The Regency period is generally understood as spanning the years from the end of the 18th century to the accession of Queen Victoria in 1837, a period conterminous with Jane Austen’s work and a popular setting for romance novels. While the “Bridgerton” writers are broadly aware of the manners and customs of the period, there is an assistant in the writers’ room charged with Googling questions (Were there hot air balloons in this period? Yes.) and offering historical tidbits.

There is also a dialogue consultant, John Mullan, another University College London professor. Mullan reviews each script and makes suggestions, helping, as the Season 3 showrunner, Jess Brownell, put it, to “Regency-ify” the speech.

Brownell accepts nearly all of his notes, except when it would take 10 Regency words to replace one modern one. “In that case,” she said, “it’s just not worth it.”

Greig and Vickery also review the scripts in advance. Sometimes they are asked to consult on larger questions, like: What was the social status of a widow in this period? The goal, Vickery said, is not to be “a schoolmistress, telling them off,” but instead to give the creative team whatever information they require and offer suggestions that might free them from a plot hole.

Of course, some anachronisms are deliberate. In this Regency it is forever springtime and it very rarely rains. As “Bridgerton” is a progressive fantasy, it allows women significant autonomy and includes of people of color within the highest echelons of English society.

“It’s a way of evening out the scales for how much erasure there has been of people of color in Regency times in television and in films,” Brownell said.
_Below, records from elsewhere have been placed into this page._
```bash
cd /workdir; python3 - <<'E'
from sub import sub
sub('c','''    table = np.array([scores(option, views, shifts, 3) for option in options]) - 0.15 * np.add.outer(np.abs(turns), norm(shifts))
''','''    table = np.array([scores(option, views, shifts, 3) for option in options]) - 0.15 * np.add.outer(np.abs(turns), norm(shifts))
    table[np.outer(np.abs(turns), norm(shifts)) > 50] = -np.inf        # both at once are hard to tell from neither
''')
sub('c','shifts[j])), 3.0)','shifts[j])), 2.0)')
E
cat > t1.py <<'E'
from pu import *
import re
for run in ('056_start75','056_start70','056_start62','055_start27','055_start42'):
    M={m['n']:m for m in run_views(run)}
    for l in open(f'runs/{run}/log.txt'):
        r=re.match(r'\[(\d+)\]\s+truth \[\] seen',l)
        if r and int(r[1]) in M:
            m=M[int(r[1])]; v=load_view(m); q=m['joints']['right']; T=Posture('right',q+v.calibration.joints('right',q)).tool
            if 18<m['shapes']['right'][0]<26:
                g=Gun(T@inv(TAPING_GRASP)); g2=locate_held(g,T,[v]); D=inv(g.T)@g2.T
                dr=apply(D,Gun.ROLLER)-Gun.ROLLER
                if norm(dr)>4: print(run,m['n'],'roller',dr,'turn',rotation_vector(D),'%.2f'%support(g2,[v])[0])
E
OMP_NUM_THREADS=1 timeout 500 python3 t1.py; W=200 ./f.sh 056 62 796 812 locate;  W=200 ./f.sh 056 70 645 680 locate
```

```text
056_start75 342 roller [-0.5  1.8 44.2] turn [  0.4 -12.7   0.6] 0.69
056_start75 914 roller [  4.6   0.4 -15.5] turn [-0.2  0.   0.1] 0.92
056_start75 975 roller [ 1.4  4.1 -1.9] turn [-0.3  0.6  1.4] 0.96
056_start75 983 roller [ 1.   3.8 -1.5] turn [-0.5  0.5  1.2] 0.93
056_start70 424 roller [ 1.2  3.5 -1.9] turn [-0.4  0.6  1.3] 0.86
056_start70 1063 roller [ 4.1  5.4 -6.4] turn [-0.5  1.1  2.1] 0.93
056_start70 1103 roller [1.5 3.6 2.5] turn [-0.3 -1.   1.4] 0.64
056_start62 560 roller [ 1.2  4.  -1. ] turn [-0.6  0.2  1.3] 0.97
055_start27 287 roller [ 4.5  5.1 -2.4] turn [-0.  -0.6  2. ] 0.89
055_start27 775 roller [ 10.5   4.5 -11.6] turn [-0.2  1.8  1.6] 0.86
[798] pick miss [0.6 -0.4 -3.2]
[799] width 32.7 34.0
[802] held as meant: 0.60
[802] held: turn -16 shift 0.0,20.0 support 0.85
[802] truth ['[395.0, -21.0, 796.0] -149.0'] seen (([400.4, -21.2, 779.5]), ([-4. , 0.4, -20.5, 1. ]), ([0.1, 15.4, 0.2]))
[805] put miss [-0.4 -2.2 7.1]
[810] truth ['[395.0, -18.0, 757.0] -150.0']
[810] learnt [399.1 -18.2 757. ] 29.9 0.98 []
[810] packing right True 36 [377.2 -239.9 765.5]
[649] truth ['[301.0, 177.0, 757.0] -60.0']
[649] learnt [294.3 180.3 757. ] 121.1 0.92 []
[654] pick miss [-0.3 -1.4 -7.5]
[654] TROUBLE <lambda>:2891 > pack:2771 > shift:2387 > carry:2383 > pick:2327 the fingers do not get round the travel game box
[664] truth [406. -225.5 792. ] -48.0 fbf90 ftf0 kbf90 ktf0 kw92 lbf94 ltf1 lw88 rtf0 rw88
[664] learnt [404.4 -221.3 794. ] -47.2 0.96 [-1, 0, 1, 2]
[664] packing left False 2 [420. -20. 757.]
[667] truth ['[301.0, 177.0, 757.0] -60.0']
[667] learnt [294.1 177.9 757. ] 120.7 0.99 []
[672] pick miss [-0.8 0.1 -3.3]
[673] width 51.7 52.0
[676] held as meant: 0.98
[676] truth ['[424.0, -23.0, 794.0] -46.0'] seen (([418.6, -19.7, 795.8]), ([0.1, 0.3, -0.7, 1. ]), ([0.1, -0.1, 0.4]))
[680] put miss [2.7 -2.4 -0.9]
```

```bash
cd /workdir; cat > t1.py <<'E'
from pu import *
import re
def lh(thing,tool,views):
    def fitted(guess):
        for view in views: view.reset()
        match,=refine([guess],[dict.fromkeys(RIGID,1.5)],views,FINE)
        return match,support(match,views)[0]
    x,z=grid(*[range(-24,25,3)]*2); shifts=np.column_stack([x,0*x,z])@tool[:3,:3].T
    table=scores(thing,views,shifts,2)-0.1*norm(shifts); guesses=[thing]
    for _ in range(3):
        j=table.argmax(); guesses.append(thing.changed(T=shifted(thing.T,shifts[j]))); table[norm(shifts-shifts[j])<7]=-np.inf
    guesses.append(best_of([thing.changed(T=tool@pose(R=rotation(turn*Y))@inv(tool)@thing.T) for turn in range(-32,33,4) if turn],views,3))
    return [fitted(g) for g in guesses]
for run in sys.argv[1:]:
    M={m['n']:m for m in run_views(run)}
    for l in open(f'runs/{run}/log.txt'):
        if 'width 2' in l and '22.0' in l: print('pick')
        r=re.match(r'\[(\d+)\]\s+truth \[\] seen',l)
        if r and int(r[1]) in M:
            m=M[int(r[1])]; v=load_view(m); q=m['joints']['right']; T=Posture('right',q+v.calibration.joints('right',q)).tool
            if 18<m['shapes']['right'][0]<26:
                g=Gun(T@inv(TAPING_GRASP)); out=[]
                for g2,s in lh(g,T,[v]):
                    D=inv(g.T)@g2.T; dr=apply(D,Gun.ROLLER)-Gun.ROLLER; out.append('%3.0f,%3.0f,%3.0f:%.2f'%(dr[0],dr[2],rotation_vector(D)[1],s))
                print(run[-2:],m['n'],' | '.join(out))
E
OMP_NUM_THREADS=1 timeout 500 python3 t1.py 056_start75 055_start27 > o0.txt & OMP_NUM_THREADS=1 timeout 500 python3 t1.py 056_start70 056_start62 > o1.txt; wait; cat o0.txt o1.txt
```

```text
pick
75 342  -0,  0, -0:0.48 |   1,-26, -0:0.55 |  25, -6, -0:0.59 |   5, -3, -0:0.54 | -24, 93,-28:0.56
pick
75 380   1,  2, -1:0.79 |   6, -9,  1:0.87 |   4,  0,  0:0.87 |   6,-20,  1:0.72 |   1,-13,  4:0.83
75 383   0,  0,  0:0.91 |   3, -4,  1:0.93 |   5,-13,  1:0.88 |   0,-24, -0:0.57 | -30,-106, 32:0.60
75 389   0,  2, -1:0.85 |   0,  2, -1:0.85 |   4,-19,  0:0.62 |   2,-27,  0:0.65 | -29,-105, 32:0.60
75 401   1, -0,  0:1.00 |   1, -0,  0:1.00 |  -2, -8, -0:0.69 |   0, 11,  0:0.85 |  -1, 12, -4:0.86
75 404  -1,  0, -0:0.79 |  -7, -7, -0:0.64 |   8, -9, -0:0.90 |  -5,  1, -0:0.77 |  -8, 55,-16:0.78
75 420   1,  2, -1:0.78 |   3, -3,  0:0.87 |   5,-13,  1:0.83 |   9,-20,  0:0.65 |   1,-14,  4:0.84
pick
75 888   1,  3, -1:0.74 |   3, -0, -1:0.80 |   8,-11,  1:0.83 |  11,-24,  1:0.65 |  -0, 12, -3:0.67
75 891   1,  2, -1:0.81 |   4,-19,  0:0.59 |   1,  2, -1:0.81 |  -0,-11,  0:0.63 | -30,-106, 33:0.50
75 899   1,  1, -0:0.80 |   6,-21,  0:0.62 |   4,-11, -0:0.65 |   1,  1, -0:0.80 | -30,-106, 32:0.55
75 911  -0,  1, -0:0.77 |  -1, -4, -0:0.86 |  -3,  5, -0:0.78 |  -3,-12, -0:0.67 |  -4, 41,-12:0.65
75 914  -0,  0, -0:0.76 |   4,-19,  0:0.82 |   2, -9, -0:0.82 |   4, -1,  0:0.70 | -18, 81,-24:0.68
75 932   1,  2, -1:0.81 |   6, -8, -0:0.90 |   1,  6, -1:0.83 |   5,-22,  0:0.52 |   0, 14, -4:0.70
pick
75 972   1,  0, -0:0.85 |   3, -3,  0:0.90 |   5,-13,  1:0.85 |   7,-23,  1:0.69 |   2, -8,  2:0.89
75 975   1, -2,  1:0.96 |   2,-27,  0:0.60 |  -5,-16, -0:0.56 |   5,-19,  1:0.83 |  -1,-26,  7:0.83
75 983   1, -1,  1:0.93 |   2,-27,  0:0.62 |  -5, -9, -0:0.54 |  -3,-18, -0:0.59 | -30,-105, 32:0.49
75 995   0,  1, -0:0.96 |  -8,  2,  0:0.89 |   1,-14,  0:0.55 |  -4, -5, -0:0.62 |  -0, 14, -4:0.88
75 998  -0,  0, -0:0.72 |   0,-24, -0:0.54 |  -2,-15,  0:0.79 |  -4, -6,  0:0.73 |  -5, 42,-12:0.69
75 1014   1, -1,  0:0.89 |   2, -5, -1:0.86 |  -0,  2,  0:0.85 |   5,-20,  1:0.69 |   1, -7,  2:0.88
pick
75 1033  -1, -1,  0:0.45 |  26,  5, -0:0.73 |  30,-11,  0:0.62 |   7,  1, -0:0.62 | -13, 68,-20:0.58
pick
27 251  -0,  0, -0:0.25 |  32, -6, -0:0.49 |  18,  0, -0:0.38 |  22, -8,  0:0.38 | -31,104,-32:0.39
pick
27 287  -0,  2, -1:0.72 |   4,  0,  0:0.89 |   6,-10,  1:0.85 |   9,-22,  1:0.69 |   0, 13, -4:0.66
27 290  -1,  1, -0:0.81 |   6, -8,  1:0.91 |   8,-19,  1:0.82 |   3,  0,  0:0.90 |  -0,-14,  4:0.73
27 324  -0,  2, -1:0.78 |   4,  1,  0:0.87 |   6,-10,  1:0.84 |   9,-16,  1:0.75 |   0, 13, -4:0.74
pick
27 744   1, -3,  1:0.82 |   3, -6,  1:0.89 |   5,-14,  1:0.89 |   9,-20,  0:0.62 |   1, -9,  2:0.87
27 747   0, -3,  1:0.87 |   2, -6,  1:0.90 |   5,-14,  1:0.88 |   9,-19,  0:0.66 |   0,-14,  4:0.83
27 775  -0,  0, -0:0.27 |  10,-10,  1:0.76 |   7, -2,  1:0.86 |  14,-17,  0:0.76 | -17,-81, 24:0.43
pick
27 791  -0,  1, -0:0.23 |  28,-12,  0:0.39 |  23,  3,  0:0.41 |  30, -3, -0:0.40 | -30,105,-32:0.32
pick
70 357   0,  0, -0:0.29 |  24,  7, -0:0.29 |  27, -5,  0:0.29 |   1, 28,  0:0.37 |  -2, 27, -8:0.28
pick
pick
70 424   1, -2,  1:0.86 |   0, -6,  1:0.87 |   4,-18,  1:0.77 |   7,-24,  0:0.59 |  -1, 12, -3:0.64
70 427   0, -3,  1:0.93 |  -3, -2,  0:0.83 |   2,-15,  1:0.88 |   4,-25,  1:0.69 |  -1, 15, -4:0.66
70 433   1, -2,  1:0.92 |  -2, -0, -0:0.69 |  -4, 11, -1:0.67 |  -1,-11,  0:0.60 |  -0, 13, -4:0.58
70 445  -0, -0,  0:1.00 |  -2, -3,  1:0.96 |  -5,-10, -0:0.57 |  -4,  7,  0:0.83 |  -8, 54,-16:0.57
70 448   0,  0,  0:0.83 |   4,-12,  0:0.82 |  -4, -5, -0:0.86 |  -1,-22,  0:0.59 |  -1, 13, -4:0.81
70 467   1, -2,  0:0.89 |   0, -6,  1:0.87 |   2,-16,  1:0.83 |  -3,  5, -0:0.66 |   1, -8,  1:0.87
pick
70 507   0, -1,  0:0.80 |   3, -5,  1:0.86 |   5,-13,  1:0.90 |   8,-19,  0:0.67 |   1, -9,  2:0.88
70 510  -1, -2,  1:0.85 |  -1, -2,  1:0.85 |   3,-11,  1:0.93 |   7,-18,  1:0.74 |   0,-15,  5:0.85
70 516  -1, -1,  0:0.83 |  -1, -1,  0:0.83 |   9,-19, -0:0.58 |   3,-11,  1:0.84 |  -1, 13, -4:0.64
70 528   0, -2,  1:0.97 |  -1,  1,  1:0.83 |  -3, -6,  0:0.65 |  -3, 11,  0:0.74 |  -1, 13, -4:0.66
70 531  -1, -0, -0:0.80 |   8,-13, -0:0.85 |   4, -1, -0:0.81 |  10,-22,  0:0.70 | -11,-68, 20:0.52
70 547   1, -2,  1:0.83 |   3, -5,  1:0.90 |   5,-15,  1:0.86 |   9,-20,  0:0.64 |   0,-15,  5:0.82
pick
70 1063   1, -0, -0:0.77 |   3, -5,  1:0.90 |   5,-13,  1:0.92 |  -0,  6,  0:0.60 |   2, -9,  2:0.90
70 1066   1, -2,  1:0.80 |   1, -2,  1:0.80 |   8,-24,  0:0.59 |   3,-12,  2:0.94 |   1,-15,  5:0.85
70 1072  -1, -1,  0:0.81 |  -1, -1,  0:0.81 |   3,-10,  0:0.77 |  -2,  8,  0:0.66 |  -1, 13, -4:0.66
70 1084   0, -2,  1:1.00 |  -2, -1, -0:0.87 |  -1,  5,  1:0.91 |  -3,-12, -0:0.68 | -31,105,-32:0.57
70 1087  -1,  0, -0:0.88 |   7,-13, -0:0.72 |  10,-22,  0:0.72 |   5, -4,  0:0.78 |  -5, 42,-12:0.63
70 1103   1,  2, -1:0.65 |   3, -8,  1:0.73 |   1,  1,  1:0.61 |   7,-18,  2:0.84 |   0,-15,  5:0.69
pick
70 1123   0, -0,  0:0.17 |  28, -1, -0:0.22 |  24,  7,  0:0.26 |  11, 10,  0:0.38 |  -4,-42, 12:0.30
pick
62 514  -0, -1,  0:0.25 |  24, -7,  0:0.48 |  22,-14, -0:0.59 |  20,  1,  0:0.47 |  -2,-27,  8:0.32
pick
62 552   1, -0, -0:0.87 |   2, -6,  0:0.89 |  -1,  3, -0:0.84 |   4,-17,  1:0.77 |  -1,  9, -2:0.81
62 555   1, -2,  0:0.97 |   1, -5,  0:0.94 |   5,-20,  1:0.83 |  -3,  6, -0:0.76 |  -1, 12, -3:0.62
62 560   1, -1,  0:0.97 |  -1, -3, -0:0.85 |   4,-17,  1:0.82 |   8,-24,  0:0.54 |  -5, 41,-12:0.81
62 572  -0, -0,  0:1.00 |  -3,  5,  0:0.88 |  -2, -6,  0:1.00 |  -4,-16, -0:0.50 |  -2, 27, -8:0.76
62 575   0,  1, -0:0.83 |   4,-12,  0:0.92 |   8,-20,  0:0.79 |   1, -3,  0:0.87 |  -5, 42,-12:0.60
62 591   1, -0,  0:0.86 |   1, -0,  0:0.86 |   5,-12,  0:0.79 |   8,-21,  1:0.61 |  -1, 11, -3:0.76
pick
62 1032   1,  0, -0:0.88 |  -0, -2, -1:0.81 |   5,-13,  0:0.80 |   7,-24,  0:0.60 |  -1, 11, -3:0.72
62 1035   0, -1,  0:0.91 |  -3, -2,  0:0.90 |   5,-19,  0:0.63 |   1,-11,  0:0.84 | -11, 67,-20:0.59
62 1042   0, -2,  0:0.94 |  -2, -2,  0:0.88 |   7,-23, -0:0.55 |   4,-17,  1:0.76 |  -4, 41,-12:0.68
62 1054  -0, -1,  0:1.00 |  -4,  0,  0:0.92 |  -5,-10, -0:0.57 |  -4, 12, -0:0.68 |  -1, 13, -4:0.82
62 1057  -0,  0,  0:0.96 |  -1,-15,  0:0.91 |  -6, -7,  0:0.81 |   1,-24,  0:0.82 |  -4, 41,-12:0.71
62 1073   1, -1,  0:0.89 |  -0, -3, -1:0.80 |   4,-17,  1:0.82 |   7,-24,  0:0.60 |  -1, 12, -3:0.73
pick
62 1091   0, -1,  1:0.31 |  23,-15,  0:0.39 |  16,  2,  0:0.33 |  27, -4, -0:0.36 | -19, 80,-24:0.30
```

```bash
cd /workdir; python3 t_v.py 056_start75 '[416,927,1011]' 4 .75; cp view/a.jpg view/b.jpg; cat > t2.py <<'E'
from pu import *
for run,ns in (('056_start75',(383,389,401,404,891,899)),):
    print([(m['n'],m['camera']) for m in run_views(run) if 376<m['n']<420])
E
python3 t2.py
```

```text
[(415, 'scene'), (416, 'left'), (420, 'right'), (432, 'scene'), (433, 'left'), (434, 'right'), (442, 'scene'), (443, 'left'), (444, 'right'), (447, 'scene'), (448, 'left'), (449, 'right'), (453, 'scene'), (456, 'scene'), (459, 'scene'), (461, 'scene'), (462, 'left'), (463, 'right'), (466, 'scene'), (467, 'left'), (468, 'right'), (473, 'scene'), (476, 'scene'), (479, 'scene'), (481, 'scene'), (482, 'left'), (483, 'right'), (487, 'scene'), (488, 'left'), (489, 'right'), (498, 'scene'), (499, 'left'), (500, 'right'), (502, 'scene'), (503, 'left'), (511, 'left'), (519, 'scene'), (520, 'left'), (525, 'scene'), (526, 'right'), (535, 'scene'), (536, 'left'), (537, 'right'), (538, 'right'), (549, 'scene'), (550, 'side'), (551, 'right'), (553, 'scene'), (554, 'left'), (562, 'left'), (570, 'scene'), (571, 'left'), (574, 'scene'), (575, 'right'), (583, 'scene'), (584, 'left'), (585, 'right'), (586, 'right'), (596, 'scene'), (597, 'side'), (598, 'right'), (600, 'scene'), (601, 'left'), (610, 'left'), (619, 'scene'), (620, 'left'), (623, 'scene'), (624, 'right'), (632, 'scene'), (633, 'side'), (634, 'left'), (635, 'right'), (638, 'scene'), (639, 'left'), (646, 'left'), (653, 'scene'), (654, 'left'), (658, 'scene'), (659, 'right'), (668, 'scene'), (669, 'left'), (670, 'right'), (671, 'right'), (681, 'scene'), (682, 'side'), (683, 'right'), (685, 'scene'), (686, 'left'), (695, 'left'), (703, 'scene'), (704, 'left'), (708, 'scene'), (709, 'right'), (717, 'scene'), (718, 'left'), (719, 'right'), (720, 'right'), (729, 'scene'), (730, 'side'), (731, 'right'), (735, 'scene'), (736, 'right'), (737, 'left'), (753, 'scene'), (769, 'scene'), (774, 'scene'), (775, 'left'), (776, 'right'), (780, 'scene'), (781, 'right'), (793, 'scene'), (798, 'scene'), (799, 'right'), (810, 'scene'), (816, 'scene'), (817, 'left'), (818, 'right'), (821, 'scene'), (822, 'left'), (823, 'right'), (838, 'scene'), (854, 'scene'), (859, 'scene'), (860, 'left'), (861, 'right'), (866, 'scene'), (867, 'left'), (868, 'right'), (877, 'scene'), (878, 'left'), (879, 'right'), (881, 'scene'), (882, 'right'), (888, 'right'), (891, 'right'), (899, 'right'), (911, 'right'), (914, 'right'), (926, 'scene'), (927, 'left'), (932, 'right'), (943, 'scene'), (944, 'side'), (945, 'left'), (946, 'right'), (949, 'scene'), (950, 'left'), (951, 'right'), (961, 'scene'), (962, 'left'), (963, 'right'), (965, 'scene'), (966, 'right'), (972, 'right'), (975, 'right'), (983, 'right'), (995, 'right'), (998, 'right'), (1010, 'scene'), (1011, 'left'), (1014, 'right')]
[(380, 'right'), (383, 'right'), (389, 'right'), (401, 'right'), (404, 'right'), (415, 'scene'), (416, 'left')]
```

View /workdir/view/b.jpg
Most notably, “Bridgerton” cast Golda Rosheuvel, a biracial actress, as Queen Charlotte. While at least one historian has posited the real Queen Charlotte as multiracial, that theory has found little acceptance. In the queen’s own time, Vickery noted, Charlotte was perceived as very German and very dull.

“Thankfully, this Queen Charlotte is much more exciting,” Vickery said. So exciting that she has inspired a spinoff series, “Queen Charlotte,” which departs more enthusiastically from the historical record.
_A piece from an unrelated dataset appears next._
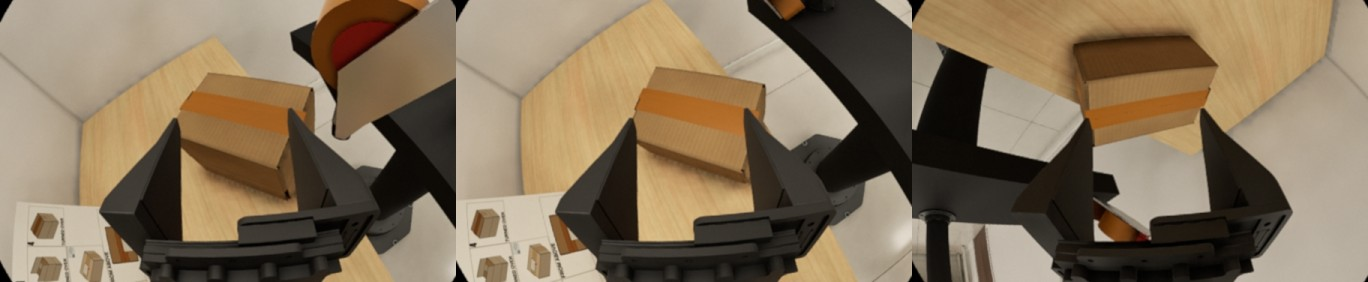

Otherwise, and excepting some pointed omissions, “Bridgerton” hews largely to history. The balls really were this extravagant, and the sex was potentially just as hot. (The sources for this: delightful 18th-century erotica.) Even Queen Charlotte’s swan wig has a precedent.

Still, there are dozens of online threads devoted to the ways in which “Bridgerton” diverges from the real Regency — the hairstyles, the fashions, the smoking. And there are more substantive online arguments, discussions about what it means to diversify the aristocracy retrospectively without a consideration of the real-world racism and colonialism of the time. The show also ignores the political changes taking place elsewhere (the Napoleonic Wars are barely mentioned) and the changes wrought by the Industrial Revolution at home.

“That would be a very, very different show,” Vickery said. “That’s just not what ‘Bridgerton’ is trying to do. It’s really about female pleasure. Probably ‘Bridgerton’ thinks more about female pleasure than a lot of aristocratic men did.”

Vickery and Greig say that, as viewers, they never experience the discomfort of an apparent anachronism. Mostly because they know to expect it. And they believe that deliberate anachronisms can spark productive conversations among historians and laypeople both. “We are asked many more questions now about what is the real history of race, what is the real history of a relationship between England and South Asia,” Greig said. “It actually opens up the conversation in a way that other period dramas might not.”

Vickery said that consulting on the show has enriched her work as a historian. The questions of fashion and etiquette that the writers ask often border issues of power, reputation and risk. And she described her visits to the set in vivid terms. “It’s astounding,” Vickery said. “It’s like seeing an army in the field. But you’re then asked if you’ve any notes.”

Often they do and often those notes are then incorporated, a gift to any academic.

“Bridgerton is an absolute joy,” Greig said. “It’s a fiction. It’s a fantasy. It’s a way of asking ourselves to think differently about the past, and that’s one of its great pleasures.”